Every man possesses enough land to grow the necessary grain for himself and his family, says the author.Moreover she adds that this land is ‘generally owned outright, passing from generation to generation, but can be on lease from the Mir, in which case a small rent is paid in kind once the ground is producing.’ The author of this book states that there is no police or soldiers in the state. And persistent evil-doer can be banished for a few years to higher less hospitable valley. Jamal Khan goes on hunting trips to the north of his state following his grandfather’s footsteps. In Hunza fuel is so scare that fuel in winter is a serious problem, stresses the author. Furthermore, not many animals can be spared for meat, so the regime is mainly vegetarian. Fresh butter is unknown. The author seems to have based his claim by observing things in Central Hunza and did not visit the upper parts of the state where the situation was quite different. Barbara Mons writes that ‘the Mir of Hunza gets fairly clear drinking water for his guests, but he himself, like everyone else in Hunza, drinks pale-grey silty water with no ill effect, and in fact prefers it.’

Master Sultan Ali was also the Postmaster. He guided the couple to Altit fort. The author says that the fort is said to have been in existence for seven hundred years. The Mir comes into residence at Altit every February for the initiation of the spring festival ceremony. In the chapter on Hunza crafts, the author discusses the Bericho people of Hunza. These are the people who are blacksmiths and musicians. The Mir Jamal Khan told the guests that ‘he had recently had to put a stop to the Bericho sending their boys to the school, not from snobbery or race bar, but because it had been observed that when they started being ‘educated’ they ceased to want to be blacksmiths and musicians: and upon the first of these two professions the very life of the community depends.’ There are around half a dozen flour-mills around Baltit.

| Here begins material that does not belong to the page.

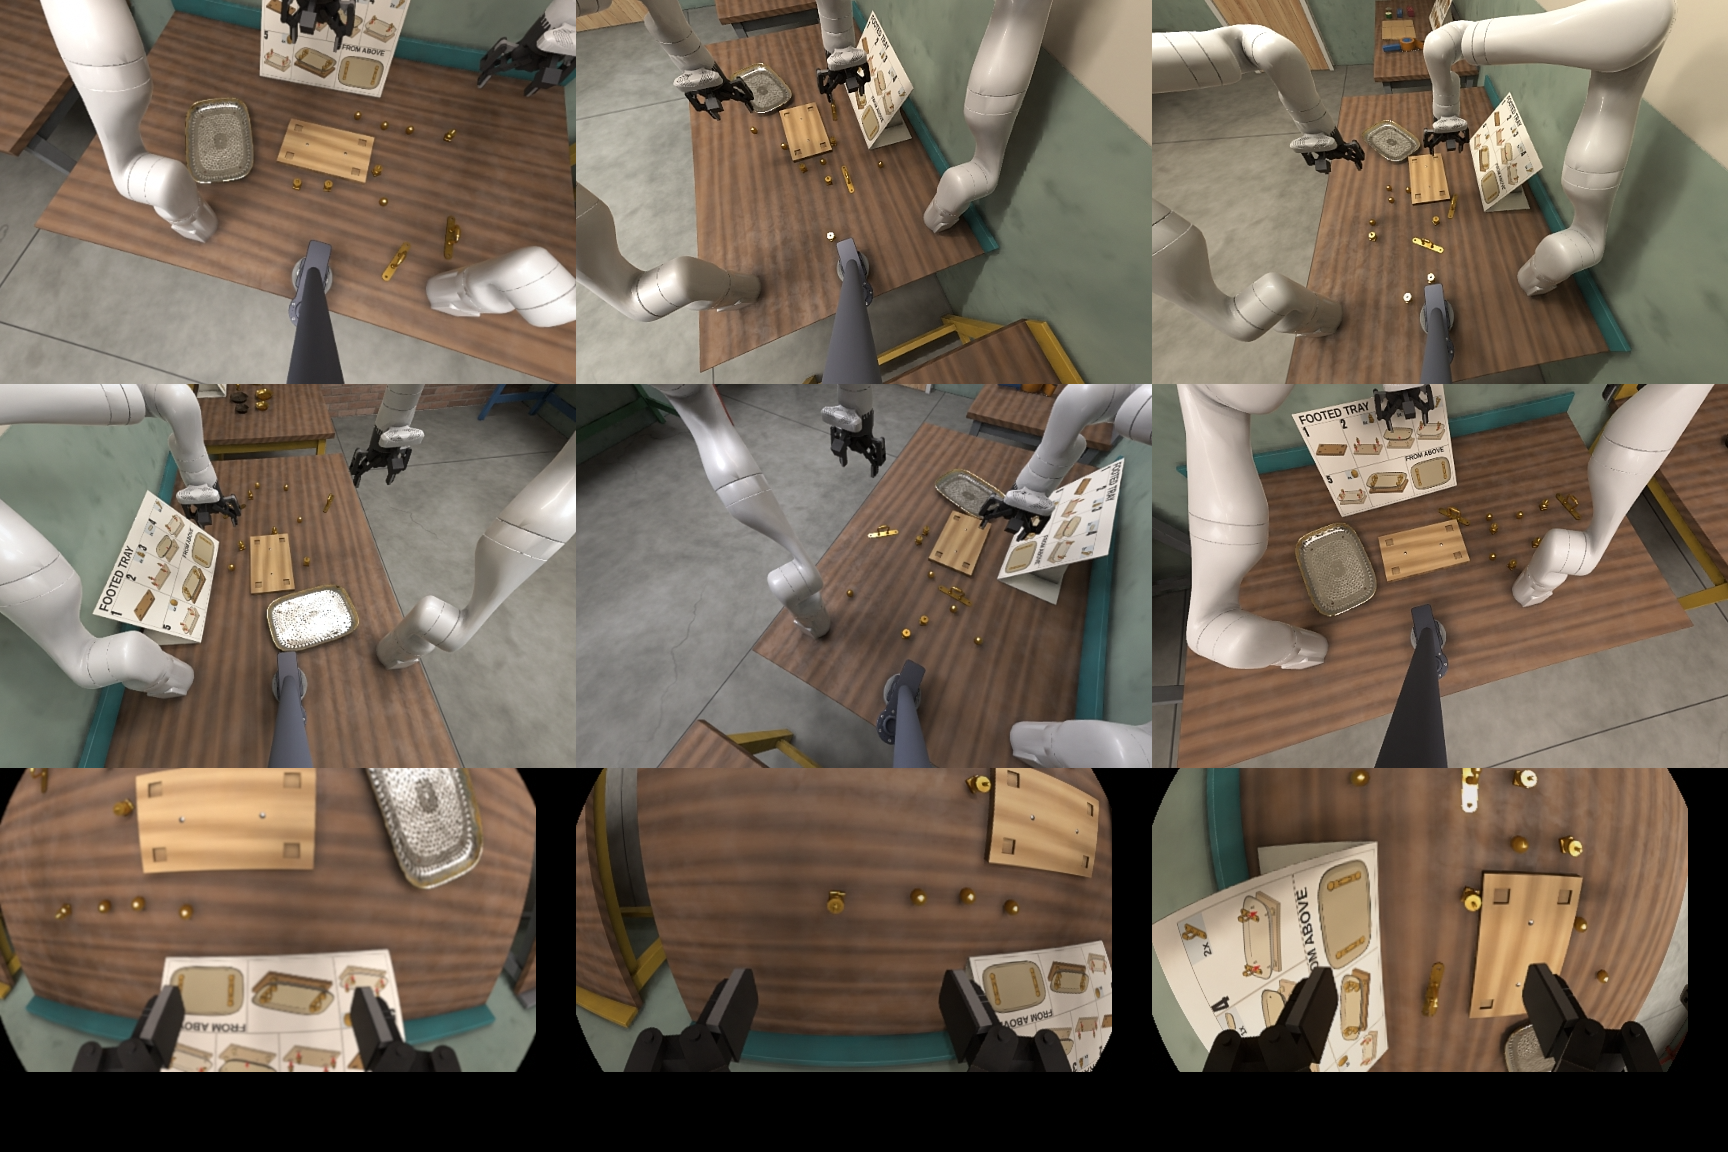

On her stay in Hunza the author remembers the deputations from villages who brought presents in honour of the forthcoming marriage of Princess Durri Shahwar to the Prince of Yasin. The Mir invited the author to sit next to him. The gifts included coffee-pots, sheep, ponies, hats, plates, rolls of materials, teapots, goats, rifles, tiny bags of gold-dust from the river, and hundreds of rupee notes which were counted by one of the retainers helped by the Crown Prince, while Ayash Khan, Court Scribe, worked very hard entering it all in a large red book. Mons says further in the book that there is a refreshing absence of superstition in Hunza, which I do believe is a doubtful claim. Mons says that Gilgit Scouts was enlisted in 1913 to replace the inadequate and half-trained fighting levies that existed up to that time. The new plan was suggested to the Mir of Hunza Muhammad Nazim Khan by Major Macpherson, the Political Agent back then. This was formally sanctioned by the Government of India.

At the farewell party for the guests many presents were exchanged between the guests and the hosts. The couple set out at dawn to ride the easy four-mile stage to Sikanderabad to meet the jeep. The jeep was not there. It arrived after three and a half hours. The couple reached Gilgit agency house. There they met another guest- an American the advance guard of a team who were contemplating a Cinerama film of Hunza, to be entitled In Search of Paradise. The book ends with the grand reception and dinner given by United States Military Assistance Advisory Group to the traveling couple at the Officers’ Mess at Chaklala.